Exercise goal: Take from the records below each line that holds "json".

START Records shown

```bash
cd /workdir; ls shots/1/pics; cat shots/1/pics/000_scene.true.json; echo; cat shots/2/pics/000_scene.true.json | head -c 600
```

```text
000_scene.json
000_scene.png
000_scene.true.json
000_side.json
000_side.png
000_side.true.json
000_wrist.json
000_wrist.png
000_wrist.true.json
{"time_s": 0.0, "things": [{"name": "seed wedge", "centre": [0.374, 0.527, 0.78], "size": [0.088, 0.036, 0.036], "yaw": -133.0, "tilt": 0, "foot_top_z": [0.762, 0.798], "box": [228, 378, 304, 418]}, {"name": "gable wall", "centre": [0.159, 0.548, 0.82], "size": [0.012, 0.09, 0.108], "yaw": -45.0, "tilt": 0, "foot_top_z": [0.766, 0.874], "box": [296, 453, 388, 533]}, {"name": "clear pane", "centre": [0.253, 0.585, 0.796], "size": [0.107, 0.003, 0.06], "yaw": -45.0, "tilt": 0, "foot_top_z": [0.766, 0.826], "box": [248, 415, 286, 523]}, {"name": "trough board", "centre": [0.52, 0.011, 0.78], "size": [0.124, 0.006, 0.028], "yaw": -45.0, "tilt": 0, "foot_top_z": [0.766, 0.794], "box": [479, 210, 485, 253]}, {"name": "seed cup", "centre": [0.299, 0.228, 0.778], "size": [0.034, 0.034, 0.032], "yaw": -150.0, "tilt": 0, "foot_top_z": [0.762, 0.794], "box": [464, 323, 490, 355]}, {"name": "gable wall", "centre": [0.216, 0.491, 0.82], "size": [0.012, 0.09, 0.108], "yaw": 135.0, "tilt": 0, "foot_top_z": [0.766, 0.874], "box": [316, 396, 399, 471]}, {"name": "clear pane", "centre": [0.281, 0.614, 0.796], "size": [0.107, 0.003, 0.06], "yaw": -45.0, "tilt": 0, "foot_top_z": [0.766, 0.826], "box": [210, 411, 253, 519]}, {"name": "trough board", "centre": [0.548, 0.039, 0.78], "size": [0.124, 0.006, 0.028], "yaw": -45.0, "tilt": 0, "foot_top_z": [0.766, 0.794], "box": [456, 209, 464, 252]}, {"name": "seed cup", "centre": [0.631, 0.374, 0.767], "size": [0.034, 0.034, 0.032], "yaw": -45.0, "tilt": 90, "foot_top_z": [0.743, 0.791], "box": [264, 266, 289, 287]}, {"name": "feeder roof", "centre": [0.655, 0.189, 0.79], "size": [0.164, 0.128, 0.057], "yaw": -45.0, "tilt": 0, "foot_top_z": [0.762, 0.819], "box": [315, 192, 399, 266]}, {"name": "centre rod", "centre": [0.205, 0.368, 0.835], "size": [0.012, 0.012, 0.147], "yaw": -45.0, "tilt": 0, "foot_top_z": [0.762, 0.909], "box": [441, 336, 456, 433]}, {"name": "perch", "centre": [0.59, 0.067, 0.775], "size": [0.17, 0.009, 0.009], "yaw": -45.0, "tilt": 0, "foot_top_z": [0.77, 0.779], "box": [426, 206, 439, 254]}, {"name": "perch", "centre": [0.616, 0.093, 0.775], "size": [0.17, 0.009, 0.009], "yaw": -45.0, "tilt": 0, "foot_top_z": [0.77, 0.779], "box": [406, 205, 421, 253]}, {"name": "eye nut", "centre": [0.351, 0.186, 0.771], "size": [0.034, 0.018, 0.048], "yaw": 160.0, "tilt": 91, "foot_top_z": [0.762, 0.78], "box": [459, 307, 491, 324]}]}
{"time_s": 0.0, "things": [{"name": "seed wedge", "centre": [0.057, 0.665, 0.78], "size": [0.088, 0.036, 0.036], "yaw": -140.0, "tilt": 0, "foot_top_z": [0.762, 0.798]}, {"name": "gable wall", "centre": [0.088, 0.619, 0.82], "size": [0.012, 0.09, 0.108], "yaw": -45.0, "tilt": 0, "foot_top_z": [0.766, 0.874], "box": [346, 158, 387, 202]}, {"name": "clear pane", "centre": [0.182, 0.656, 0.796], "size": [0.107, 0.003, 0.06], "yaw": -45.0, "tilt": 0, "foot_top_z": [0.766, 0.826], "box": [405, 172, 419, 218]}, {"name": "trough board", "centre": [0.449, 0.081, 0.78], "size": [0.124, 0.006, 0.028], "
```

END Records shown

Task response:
cd /workdir; ls shots/1/pics; cat shots/1/pics/000_scene.true.json; echo; cat shots/2/pics/000_scene.true.json | head -c 600
000_scene.json
000_scene.true.json
000_side.json
000_side.true.json
000_wrist.json
000_wrist.true.json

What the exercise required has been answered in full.